Qui plus est, l’arrêt ne se cantonne pas à cette seule affirmation et répond également aux arguments présentés par les ayants droits pour que les articles 7 et 12 alinéa 6 des statuts de la SAS soient déclarés non-écrits ou nuls.

En effet, pour ces derniers, en vertu de l’article L. 228-11 du Code de commerce, les actions de préférence sans droit de vote, auxquelles il convient d’assimiler les actions assorties d’un droit de vote dérisoire, ne peuvent représenter plus de la moitié du capital social. A l’appui de leur raisonnement, ils avancent qu’en écartant toute illicéité des articles de la SAS précités mettant en place des actions de préférence et aménageant le droit de vote, cette disposition était violée par la Cour d’appel. Ils relèvent également que la Cour d’appel constate pourtant que lesdites clauses aboutissaient à conférer à l’actionnaire du groupe B, ayant apporté presque 99 % du capital social, un droit de vote minoritaire et dérisoire, tandis que le droit de vote multiple correspondant à 100 voix par action, accordé à l’actionnaire de catégorie A, conduit à ce qu’il dispose d’un droit de vote majoritaire en ayant apporté environ 1 % du capital social.

Cet argument est écarté par la Cour de cassation qui précise qu’il « résulte de l’article L. 228-11, alinéa 3, du code de commerce, que seules les actions privées de tout droit de vote sont prises en compte pour le calcul du plafond de la moitié du capital social ». Encore une fois, il s’agit d’une interprétation littérale, certes stricte, de la loi qui ne vise aucunement les actions assorties d’un droit de vote dérisoire.

Enfin, toujours pour obtenir la nullité des dispositions statutaires litigieuses, les mêmes ayants-cause avancent un nouvel argument fondé sur la manière dont on peut régulariser la procédure des avantages particuliers : l’irrégularité de la procédure de vérification des avantages particuliers ne peut être couverte que par une assemblée générale à laquelle le bénéficiaire ne peut participer.
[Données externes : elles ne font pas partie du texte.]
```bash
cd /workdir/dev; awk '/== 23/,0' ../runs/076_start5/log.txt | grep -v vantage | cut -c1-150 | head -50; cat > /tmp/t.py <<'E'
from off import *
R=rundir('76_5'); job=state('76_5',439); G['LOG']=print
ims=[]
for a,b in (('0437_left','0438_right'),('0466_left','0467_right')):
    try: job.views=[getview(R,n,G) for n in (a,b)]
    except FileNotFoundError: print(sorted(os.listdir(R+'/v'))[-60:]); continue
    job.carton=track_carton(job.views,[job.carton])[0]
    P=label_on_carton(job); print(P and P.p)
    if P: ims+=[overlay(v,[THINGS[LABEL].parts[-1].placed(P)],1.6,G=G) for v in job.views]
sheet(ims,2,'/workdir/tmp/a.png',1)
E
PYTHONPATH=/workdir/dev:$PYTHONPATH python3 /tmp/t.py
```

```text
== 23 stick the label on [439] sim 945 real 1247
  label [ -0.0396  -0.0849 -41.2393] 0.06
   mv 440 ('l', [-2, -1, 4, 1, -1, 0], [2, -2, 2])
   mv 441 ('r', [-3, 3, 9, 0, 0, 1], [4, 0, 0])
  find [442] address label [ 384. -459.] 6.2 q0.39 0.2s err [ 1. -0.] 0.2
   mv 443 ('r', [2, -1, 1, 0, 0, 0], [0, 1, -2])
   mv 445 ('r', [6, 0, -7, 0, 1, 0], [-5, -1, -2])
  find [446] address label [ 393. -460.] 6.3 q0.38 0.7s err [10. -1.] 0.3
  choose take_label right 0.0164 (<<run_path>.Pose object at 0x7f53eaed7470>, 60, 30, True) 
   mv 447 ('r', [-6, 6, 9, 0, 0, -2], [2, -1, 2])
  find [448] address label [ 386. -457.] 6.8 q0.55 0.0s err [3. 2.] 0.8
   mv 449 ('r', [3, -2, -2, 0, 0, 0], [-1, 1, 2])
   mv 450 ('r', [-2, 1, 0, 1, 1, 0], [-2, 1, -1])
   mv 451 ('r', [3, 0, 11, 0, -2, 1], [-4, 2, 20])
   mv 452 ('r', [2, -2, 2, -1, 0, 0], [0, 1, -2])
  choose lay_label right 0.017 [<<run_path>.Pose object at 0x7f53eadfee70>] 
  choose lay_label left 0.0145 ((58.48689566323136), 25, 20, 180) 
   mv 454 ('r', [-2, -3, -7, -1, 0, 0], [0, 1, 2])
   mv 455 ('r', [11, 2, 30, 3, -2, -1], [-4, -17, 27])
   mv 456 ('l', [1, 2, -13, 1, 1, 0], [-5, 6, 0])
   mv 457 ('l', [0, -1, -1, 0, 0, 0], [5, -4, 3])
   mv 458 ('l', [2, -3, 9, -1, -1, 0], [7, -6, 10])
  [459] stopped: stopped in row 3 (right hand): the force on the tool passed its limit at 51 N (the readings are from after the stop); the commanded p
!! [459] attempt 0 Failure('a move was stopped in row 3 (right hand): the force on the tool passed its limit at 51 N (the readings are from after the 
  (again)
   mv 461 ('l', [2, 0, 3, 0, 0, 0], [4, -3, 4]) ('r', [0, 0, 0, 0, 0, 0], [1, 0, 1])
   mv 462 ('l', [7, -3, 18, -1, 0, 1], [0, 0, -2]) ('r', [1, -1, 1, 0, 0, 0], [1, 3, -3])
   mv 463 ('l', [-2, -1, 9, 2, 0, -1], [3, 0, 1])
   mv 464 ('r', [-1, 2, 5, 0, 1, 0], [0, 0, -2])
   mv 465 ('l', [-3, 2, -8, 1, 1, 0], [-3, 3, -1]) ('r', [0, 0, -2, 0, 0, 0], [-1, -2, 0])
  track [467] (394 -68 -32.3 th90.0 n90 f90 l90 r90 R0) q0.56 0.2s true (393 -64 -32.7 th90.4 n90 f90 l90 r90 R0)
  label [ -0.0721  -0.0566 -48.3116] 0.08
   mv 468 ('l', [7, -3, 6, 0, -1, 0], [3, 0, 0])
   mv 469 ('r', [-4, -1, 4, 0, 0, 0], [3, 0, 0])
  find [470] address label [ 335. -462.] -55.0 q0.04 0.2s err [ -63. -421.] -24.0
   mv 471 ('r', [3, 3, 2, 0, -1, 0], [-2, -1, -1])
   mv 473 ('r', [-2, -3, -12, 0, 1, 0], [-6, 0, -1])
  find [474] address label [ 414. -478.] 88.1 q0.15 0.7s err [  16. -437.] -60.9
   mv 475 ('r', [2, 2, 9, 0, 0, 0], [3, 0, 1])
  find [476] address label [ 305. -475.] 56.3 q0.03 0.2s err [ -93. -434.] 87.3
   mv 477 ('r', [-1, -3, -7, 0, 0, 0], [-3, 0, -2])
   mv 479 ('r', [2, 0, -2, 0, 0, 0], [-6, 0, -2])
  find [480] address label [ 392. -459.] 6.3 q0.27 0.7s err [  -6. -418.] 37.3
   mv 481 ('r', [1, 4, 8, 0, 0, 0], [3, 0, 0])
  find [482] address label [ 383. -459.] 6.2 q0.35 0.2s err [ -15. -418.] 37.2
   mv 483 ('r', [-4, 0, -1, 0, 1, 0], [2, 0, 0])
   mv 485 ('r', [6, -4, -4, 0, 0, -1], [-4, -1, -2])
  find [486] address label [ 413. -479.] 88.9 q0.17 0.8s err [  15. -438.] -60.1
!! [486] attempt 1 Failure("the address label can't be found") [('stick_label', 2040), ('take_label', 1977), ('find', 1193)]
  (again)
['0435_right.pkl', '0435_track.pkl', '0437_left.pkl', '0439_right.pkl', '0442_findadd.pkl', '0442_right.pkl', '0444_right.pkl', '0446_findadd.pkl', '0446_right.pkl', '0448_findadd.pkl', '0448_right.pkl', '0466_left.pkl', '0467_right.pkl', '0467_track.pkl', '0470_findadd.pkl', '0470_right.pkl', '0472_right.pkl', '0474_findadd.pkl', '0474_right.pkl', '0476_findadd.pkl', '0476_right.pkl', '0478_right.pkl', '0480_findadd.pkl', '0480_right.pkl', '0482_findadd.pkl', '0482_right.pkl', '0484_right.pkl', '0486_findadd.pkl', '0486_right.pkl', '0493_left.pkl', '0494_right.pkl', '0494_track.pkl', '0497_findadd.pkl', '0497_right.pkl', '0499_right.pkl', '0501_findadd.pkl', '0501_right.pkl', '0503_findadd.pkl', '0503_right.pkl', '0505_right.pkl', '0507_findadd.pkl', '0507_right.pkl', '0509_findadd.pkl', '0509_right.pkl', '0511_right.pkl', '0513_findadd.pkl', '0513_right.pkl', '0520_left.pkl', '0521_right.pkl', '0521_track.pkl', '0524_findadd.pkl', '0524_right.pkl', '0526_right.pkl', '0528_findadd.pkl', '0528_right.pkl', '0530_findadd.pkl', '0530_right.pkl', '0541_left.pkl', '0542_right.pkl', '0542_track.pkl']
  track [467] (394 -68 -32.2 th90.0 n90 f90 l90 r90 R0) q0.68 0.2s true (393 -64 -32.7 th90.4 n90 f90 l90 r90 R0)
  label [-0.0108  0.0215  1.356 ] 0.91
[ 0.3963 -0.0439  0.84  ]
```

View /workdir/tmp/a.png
Aussi, estiment-ils qu’en admettant la régularisation de la procédure de vérification des avantages particuliers par une simple signature d’actes par tous les actionnaires, la Cour d’appel a violé les articles L. 225-8 et L. 225-10 du Code de commerce.

Or, comme le rappelle la chambre commerciale de la Cour de cassation, ces deux dispositions ne s’appliquent que dans les sociétés anonymes constituées par appel public à l’épargne en vertu de l’article L. 225-12 du Code de commerce. En l’espèce, le litige concerne une SAS qui, en application de l’article L. 227-2 du même Code, ne peut procéder à une offre au public de titres financiers ou à l’admission aux négociations sur un marché réglementé de ses actions. Aussi, « il en découle que les dispositions des articles L. 225-8, alinéa 3, et L. 225-10 du même code, visés au moyen, applicables aux seules sociétés anonymes constituées par appel public à l’épargne en application de l’article L. 225-12 de ce code, ne sont pas compatibles avec les dispositions particulières régissant les sociétés par actions simplifiées. Elles ne sont en conséquence pas applicables à ces dernières ». Une assemblée générale n’est donc requise que dans les sociétés offrant au public ses titres.

« Dura lex sed lex ». Les différents pourvois sont rejetés et l’arrêt rendu par la Cour d’appel de Basse-Terre confirmé.